Our Unique Approach - Family Enterprise Risk Management

For us, the Family Enterprise is a complicated and dynamic entity that can be thought of in three different ways: the Family itself, the Operational environment that affects it and the Investments that it makes and manages. We add value for Families by helping them, not just to look at their Enterprises from these perspectives, but to do so by breaking each down into a spectrum of risk factors that continually influence them. We call this approach Family Enterprise Risk Management, and the risk-based methodology we refer to as Termes.Risk.Focus.

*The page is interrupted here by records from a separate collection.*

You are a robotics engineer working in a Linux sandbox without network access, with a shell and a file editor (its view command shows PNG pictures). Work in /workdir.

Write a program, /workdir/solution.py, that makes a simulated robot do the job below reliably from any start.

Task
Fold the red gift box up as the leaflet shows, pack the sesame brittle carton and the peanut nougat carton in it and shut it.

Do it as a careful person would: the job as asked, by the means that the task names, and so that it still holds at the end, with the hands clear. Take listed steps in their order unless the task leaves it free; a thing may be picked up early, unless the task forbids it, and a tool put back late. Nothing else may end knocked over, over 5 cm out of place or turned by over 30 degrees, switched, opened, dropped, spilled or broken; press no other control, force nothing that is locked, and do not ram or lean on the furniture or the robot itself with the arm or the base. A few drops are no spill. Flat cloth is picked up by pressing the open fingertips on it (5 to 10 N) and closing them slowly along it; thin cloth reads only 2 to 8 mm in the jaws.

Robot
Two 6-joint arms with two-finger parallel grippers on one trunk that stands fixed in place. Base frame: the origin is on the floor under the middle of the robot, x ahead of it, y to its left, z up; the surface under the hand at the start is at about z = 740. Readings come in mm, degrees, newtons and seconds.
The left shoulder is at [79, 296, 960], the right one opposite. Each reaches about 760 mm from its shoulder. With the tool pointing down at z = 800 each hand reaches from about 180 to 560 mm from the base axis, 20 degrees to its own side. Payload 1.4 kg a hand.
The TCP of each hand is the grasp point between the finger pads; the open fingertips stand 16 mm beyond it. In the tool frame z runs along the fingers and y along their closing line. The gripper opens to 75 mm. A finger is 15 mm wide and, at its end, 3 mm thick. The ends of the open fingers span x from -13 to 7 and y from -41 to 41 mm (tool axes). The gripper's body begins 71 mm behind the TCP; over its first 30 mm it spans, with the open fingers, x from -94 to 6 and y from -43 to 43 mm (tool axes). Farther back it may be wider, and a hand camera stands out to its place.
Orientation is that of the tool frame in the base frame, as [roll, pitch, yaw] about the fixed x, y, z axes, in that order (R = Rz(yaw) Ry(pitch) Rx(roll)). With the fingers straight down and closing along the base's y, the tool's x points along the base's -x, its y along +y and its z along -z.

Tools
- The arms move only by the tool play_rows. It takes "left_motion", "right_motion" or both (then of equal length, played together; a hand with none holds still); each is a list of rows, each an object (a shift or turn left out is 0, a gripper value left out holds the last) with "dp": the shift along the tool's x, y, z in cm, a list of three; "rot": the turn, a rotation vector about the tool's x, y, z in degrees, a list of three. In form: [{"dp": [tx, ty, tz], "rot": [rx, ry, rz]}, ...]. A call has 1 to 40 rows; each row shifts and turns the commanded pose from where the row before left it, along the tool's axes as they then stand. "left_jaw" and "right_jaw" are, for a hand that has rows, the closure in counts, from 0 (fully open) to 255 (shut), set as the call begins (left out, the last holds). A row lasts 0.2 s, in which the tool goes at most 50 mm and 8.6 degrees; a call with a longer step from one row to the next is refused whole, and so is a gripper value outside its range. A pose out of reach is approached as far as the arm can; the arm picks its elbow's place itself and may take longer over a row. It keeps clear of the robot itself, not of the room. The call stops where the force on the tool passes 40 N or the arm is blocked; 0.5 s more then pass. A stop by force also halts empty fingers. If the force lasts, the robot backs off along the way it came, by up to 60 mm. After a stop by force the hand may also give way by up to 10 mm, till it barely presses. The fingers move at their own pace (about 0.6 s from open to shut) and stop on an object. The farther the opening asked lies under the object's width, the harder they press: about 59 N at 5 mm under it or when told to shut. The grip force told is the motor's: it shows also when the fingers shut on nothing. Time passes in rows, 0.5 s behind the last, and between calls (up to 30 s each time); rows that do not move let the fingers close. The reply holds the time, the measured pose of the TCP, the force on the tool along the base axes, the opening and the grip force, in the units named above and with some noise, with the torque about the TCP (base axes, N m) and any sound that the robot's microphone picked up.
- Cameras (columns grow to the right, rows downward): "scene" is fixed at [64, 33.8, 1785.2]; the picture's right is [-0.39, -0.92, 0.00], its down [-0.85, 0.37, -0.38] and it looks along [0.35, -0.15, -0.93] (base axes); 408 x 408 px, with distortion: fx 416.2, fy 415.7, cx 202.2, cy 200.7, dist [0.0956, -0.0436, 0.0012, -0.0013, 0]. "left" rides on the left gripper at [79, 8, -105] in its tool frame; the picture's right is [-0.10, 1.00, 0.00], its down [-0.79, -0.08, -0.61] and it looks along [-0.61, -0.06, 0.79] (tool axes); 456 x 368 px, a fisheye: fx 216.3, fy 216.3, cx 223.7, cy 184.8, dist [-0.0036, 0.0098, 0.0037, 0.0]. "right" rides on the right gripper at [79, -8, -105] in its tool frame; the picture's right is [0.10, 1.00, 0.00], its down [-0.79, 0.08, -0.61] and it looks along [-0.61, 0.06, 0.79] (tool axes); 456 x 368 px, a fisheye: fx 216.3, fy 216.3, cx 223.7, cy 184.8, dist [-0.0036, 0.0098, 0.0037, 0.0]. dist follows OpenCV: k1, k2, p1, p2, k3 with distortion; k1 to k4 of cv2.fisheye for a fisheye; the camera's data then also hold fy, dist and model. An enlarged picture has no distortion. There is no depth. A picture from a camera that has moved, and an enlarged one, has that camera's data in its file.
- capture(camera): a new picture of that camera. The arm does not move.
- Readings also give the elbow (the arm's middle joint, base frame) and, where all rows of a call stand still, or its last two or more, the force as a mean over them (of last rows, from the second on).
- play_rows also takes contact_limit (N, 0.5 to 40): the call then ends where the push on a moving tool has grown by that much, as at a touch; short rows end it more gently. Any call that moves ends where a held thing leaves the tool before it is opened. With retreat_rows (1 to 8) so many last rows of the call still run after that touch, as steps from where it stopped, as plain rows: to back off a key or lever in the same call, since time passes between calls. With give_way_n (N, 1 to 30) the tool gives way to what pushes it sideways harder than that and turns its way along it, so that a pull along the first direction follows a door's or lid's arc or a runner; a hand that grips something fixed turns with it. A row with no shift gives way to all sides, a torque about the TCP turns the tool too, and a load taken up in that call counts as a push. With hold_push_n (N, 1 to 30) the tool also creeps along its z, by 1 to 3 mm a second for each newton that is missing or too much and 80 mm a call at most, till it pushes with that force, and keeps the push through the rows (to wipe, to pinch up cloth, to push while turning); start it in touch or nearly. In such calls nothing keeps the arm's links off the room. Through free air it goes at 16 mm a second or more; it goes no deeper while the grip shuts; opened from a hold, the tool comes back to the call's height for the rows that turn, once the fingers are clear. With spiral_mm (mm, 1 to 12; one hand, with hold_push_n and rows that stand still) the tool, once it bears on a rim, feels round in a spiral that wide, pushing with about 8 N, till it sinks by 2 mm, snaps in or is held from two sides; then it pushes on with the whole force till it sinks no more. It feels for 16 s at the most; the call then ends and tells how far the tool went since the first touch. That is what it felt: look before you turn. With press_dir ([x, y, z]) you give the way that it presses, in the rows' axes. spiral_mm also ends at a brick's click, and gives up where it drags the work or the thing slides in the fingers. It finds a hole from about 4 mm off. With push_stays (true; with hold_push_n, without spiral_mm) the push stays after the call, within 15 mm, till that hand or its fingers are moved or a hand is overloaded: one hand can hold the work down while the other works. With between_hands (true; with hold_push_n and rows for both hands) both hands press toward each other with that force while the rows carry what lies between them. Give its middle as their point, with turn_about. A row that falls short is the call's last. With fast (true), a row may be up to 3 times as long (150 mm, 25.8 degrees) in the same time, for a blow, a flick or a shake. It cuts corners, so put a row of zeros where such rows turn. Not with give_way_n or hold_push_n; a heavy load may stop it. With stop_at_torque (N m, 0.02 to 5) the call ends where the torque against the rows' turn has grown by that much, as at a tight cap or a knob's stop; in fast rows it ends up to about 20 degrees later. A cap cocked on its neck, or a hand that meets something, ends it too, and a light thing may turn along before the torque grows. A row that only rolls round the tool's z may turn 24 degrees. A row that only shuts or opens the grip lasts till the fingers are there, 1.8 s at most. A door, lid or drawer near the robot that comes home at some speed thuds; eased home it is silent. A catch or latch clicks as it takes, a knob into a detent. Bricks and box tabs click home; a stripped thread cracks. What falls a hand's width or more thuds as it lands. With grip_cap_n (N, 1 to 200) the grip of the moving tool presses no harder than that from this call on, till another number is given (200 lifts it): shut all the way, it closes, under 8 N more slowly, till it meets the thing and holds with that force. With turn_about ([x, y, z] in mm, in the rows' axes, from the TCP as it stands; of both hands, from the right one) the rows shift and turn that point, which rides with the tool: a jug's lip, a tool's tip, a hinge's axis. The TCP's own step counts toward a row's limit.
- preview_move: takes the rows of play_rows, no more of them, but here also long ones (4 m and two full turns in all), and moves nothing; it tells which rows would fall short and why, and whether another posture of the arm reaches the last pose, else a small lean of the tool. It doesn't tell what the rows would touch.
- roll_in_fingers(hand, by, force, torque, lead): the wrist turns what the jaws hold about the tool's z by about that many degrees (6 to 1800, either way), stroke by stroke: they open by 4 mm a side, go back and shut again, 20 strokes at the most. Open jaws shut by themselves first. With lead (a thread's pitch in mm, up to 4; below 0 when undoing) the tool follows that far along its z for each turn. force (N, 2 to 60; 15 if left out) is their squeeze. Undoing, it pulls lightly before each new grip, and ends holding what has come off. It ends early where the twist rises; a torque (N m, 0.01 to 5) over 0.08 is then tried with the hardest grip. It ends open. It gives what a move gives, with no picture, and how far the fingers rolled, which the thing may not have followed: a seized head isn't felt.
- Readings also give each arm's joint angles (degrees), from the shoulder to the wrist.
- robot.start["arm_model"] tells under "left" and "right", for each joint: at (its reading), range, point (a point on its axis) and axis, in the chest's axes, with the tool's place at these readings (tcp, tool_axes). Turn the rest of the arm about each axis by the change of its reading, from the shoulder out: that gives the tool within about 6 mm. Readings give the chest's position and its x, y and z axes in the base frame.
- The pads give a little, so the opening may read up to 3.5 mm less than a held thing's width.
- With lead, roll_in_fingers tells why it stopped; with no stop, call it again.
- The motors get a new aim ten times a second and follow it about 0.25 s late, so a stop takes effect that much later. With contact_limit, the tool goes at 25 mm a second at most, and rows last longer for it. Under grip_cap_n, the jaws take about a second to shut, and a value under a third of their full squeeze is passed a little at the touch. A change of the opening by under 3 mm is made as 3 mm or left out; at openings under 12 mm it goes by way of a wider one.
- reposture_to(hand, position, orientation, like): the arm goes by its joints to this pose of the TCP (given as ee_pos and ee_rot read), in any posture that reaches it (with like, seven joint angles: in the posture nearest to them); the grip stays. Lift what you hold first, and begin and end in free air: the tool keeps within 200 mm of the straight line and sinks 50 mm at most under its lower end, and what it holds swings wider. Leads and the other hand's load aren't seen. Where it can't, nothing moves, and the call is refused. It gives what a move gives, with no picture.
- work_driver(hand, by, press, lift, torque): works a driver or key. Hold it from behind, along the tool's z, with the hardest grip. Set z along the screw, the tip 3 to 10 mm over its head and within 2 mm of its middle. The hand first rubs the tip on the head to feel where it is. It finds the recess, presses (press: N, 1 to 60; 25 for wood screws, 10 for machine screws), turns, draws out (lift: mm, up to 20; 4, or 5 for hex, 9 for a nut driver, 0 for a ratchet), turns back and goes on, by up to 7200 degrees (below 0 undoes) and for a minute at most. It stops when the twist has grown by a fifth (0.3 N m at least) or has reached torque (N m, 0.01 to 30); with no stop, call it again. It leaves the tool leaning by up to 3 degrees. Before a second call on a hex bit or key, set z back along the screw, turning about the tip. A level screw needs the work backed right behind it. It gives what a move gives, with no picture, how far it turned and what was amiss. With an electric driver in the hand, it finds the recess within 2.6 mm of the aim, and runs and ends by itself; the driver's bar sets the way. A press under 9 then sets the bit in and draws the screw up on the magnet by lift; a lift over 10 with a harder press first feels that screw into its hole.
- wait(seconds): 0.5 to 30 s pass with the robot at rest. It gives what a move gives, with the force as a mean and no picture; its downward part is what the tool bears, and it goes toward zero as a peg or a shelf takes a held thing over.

The power of this approach is that, by helping clients evaluate Family dynamics, the Operational set up and the Investment portfolio objectively, we help them build a truly personal sense of conviction as to the most appropriate management focus and deployment of assets. A picture paints a thousand words, so we came up with the following diagram to demonstrate the different components of Family Enterprise Risk and show how Termes Risk Focus is used to identify and evaluate them:

 

Using the Approach to Promote Success in the Family Business

In the example above, our approach has identified high risks for the Family Enterprise in relation to its technology platform as well as country and management risks for some of its investments. In this case the Family is operating outdated software which is vulnerable to cyberattack, and Family members are using portable electronic devices without the benefit of any policy that minimises the risk of personal compromise and critical data loss. It is doing business in a country where the lack of modern road and port infrastructures represent significant risks to its ability to transport key components to the site of a new multi-million dollar asset it is developing, threating the timely completion and profitability of the project. It has an investment in a technology start-up which has failed to generate any profits since it was funded due to an over-concentration on the technological features of a large suite of products rather than focusing on those capable of generating rapid sales growth.

Our approach deals with the reality of the Family Enterprise, and has a proven track record of helping Families who face hard-to-solve problems. We think that our approach helps them get an effective grip on these challenges. Termes.Risk.Focus is a sound, tried and tested method that can help all members of any business Family, no matter how sophisticated or otherwise, to understand how the land lies.